Figure 2. Menstrual and perimenopausal susceptibility to migraine. (Ornello et al [7])
There are estrogen receptors throughout the brain in areas that are thought to be important in migraine, such as the hypothalamus, pons, periaqueductal grey, locus coeruleus[8]. In animal studies oestrogen triggers cortical spreading depression which is thought to be the pathophysiological correlate of migraine aura. When a woman starts an oestrogen-containing contraceptive pill or initiates hormone replacement therapy or is pregnant, these are high oestrogen states and these can sometimes result in aura presenting for the first time[9], which correlates well with animal studies showing oestrogen triggering cortical spreading depression[10].
The role of progestogens in migraine is less well understood. It is known that allopregnanolone, which is a derivative of progesterone, enhances GABA activity in the central nervous system, whereas oestrogen has a glutaminergic effect, which is excitatory. Progestogens may inhibit neuronal excitability. One study looking at allopregnanolone levels in women with migraine suggested that they were lower in women with migraine[11]. Further research is needed in this area.
The effect of contraceptives on migraine
THE EFFECT OF COMBINED CONTRACEPTIVES
A common question asked by patients is “what will happen to my migraine if I take the contraceptive pill?” The problem with this question is that there are many different types of contraceptives. Even when one considers the combined oral contraceptive pill, this is not just a single entity and it consists of varying doses of oestrogen which have changed over the years very significantly. Going back to the last century, doses of 100 micrograms were used and this then decreased to about 50 micrograms and now doses as low as 15-20 micrograms are used. The fact that the dose of oestrogen has changed quite significantly throughout the years is a very important factor to bear in mind. Secondly, the progestogen component of the pill varies as well. There are first, second, third and fourth generations. So there is no simple answer to this question.
There is a paucity of good studies in this area because much of the data that is published looked
at “headache” as a side effect in women starting a contraceptive. These are not well designed studies looking specifically at whether this is migraine with or without aura or if it meets international headache society (IHS) criteria for migraine. Consequently the data available suggests migraine can get worse in 18 – 50%, improve in 8 to 35% and is not changed in 39 to 65% in women with migraine on combined contraceptives[12], so not very informative. In women with migraine with aura there may be an exacerbation of migraine with the combined contraceptive pill[12], which is perhaps logical if one relates back to the effect of oestrogen on cortical spreading depression.
When a woman is on the combined oral contraceptive pill, she will usually take it for 21 days and then she has a seven day break, where she has her menstrual period, and during that time there is often a migraine which is akin to a menstrual migraine. Tri-cycling the combined contraceptive pill back-to-back can be helpful in treating this[13]. Also shortening that pill free period from seven days to four days can also be helpful[14].
If a woman develops aura for the first time when starting the combined contraceptive pill she could be switched to a progestogen only contraceptive. There was a study from Colhoun[15] looking at switching from oral combined oral contraceptive to the vaginal ring and that did improve aura and this was thought to be because the dose of oestrogen in the vaginal ring is lower.
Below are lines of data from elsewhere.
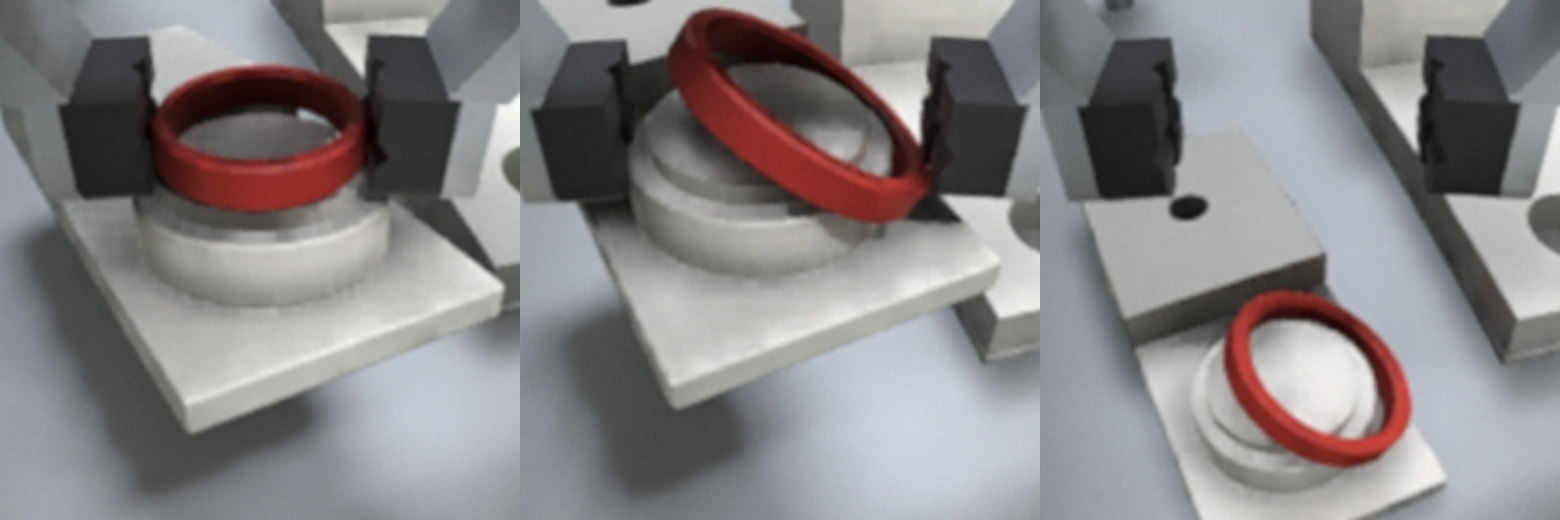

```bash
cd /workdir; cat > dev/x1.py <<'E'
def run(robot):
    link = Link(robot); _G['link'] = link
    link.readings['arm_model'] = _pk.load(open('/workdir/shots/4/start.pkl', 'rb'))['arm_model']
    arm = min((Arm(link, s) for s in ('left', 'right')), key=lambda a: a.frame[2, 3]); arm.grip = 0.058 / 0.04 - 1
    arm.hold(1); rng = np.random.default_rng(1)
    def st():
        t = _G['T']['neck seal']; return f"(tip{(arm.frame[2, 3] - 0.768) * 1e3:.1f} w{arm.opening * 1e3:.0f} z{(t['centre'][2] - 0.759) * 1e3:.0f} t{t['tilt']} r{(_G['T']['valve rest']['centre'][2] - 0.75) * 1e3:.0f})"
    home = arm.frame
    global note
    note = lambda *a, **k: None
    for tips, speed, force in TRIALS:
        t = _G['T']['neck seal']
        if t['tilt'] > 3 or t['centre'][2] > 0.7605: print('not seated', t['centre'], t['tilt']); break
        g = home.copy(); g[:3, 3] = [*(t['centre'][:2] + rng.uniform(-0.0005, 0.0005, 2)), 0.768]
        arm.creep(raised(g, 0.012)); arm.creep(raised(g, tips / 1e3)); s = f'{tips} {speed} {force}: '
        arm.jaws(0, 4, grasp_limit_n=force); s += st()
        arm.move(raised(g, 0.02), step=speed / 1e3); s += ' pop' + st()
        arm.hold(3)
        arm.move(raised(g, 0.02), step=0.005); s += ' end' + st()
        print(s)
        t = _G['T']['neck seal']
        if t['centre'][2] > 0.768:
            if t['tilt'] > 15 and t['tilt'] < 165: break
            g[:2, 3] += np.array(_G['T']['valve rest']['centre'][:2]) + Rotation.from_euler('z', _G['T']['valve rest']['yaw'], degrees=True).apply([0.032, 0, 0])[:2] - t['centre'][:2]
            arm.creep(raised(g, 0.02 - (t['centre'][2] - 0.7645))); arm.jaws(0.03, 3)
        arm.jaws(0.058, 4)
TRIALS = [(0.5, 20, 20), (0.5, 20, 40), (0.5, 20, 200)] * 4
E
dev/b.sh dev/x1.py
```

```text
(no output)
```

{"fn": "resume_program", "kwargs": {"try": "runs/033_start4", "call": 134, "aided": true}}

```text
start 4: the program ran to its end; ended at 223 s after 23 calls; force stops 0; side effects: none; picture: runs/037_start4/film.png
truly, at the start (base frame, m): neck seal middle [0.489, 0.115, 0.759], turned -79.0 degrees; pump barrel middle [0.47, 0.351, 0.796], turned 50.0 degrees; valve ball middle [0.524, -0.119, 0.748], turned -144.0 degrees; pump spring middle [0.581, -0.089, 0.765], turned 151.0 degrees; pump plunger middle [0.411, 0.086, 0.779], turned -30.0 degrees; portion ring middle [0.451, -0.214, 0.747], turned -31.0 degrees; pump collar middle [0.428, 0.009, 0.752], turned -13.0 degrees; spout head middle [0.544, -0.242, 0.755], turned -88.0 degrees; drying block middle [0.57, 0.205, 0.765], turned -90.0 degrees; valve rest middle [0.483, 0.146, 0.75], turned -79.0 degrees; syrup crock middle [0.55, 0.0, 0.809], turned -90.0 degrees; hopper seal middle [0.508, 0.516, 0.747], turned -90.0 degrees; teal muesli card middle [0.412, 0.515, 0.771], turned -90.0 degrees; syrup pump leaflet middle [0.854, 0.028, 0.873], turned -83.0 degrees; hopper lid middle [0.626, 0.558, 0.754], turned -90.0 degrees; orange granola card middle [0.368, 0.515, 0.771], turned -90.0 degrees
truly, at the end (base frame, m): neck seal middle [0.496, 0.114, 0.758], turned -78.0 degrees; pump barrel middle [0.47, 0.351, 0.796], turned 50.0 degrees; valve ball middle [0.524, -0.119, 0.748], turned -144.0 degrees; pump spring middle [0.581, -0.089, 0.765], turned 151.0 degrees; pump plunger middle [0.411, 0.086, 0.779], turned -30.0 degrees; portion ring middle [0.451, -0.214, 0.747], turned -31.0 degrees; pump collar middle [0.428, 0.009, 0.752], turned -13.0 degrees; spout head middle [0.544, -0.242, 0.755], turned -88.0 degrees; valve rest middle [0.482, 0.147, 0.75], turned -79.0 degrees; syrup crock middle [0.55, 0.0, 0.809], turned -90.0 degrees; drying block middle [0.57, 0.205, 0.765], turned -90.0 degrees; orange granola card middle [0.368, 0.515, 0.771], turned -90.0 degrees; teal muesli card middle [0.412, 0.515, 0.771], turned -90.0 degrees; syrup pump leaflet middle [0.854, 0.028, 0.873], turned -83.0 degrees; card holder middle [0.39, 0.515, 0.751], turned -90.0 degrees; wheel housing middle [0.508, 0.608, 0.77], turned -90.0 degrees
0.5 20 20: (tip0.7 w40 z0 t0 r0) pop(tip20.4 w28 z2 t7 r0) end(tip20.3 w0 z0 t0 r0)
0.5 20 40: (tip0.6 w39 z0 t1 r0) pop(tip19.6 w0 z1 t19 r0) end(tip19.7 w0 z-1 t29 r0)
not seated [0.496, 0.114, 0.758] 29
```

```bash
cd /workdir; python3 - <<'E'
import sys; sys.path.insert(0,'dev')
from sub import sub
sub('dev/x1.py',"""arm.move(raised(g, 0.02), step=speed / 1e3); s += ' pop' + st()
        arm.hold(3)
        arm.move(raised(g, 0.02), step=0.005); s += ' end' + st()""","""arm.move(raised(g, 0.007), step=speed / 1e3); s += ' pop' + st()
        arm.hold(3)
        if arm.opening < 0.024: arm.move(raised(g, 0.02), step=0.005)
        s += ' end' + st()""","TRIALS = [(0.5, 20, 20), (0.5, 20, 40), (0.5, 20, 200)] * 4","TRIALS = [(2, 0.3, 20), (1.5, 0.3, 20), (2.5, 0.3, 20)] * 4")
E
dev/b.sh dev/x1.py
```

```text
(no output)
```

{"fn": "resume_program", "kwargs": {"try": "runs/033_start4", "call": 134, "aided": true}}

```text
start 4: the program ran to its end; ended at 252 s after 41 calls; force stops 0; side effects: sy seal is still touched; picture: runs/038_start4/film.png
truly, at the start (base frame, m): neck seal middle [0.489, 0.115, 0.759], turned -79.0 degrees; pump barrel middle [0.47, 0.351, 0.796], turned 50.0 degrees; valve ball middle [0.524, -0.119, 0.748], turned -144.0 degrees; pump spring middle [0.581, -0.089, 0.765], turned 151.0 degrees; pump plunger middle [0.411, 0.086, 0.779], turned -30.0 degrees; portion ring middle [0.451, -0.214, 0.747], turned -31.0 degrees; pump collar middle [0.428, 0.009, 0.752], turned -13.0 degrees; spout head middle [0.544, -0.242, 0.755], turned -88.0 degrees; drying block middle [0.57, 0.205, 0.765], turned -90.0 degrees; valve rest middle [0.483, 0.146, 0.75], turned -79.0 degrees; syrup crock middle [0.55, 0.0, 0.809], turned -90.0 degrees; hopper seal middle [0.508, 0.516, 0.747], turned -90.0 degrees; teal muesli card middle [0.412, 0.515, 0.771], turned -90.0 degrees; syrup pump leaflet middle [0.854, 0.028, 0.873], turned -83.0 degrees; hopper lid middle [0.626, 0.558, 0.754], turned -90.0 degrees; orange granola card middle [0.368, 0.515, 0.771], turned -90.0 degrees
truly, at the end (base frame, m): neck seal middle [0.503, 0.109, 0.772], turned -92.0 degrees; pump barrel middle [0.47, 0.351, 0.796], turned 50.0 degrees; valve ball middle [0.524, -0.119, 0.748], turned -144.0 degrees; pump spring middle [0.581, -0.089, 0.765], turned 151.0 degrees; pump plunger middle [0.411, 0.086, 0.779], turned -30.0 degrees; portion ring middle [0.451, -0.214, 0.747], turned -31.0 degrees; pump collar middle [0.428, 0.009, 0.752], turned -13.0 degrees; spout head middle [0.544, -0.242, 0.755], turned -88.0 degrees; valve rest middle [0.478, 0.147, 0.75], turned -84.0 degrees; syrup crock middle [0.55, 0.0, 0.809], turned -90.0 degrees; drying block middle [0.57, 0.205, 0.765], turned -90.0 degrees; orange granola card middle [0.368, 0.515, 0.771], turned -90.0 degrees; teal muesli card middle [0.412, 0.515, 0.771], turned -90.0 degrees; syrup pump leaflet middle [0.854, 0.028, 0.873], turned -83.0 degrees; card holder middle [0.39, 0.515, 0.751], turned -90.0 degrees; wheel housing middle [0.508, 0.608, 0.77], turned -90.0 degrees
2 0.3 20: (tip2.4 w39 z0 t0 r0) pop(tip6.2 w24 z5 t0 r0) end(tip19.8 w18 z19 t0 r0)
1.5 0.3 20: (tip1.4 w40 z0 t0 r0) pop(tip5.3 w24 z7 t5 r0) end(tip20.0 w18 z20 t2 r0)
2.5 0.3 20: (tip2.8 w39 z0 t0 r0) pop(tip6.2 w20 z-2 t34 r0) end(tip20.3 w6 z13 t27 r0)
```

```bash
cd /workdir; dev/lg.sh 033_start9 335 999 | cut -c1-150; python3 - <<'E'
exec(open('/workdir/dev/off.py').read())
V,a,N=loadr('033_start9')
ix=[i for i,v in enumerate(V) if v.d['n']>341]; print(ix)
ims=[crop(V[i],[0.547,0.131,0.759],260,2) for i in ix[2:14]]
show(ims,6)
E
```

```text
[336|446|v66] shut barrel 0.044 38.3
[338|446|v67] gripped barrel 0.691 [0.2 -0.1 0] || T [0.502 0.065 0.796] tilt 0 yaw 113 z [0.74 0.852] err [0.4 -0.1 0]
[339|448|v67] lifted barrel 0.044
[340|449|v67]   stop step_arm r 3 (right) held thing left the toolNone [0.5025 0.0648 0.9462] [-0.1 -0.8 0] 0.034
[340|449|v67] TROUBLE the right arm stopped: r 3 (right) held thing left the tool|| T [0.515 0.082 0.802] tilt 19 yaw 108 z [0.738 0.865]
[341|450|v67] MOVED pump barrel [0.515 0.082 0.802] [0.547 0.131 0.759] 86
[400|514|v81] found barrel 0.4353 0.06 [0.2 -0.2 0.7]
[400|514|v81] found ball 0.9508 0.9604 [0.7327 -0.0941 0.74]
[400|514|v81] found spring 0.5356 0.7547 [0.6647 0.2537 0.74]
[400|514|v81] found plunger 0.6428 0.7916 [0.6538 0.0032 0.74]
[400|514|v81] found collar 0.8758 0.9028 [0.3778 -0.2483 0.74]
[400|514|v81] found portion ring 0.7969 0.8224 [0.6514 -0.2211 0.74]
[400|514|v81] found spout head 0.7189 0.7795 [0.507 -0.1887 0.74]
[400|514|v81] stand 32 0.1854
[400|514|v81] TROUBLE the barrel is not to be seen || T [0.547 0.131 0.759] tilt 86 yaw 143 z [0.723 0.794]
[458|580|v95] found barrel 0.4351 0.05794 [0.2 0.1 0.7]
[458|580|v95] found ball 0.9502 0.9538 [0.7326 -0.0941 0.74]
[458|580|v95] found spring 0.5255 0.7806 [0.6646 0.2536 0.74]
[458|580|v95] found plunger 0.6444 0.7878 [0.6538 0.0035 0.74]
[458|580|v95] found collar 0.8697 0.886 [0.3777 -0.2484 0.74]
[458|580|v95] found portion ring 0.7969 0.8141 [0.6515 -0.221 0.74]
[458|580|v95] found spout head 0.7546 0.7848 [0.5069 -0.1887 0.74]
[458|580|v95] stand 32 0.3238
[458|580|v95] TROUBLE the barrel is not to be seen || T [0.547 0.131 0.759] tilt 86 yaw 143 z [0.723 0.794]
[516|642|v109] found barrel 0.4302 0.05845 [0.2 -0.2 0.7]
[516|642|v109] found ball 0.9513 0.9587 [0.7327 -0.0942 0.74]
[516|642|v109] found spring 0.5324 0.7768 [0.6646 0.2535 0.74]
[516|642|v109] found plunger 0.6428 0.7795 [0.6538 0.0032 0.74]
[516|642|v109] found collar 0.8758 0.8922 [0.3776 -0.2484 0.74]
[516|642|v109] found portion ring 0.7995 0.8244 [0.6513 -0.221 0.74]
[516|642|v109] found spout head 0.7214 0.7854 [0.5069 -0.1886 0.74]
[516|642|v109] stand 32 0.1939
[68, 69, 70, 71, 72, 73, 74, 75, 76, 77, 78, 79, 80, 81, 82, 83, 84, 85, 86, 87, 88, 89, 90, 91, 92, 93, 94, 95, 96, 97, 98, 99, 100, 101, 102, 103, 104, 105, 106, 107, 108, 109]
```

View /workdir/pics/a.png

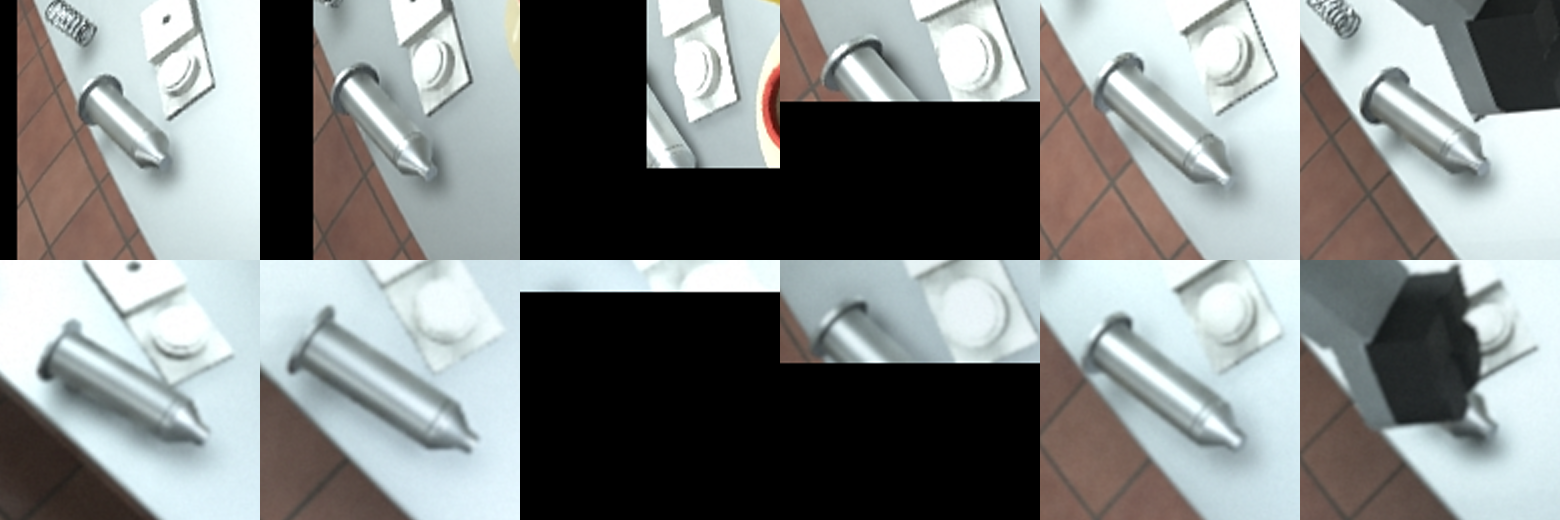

A German group investigated the levels in women of two key peptides thought to be involved in the pathophysiology of migraine: calcitonin gene-related peptide (CGRP)[16] and pituitary adenylate cyclase-activating polypeptide (PACAP-38)[17]. The design of the study was that there were two groups of women, 60 with migraine and 60 without migraine, and half of them were on contraceptive pill and half of them were not. PACAP levels in women with menstrual migraine were higher during menstruation and in women with migraine compared with controls[18]. Interestingly, looking at the women with migraine who were on the combined contraceptive pill, there was no difference between the levels of PACAP between them and the control patients on the contraceptive pill. The same applied to the CGRP study[19]. These studies demonstrate how being on the combined contraceptive pill can modulate levels of these peptides which are thought to be involved in migraine.
THE EFFECT OF PROGESTOGEN ONLY METHODS ON MIGRAINE
A meta-analysis of the use of desogestrel in migraine included four studies, two of which involved women with migraine with aura[20]. Desogestrel is thought to inhibit ovulation. There was a significant but modest reduction in the number of migraine attacks, reduced analgesic use and improved headache quality of life scores. However, the analysis suggested that the quality of evidence was low for each outcome measure, mainly because the number of patients in the study were low, and these were not randomised placebo-controlled trials. Current evidence is observational and based on small samples of women using only one oral progestin-only formulation. Two of the studies compared the progestone-only pill to the combined oral contraceptive. One of these suggested some benefits of being on the progestin pill rather than being on the combined pill taken with a break after 21 days. About 10% on desogestrel had troublesome bleeding, which is often a problem with progestogen only methods of contraception.
There is even less evidence regarding non-oral formulations of progesterone. One study looked at the effects of amenorrhoea on menstrual migraine and suggested that if a woman develops amenorrhea, then she is more likely to have an improvement in menstrual migraine[21]. In this particular study, 19 out of 31 women were on the levonorgestrel containing intrauterine device.
The depot and the implant versions of progesterone inhibit ovulation. In theory, inhibition of ovulation reduces the fluctuations of oestrogen and progesterone, which is thought to be quite important in triggering migraines. So theoretically there should be some improvement but there is no good trial data.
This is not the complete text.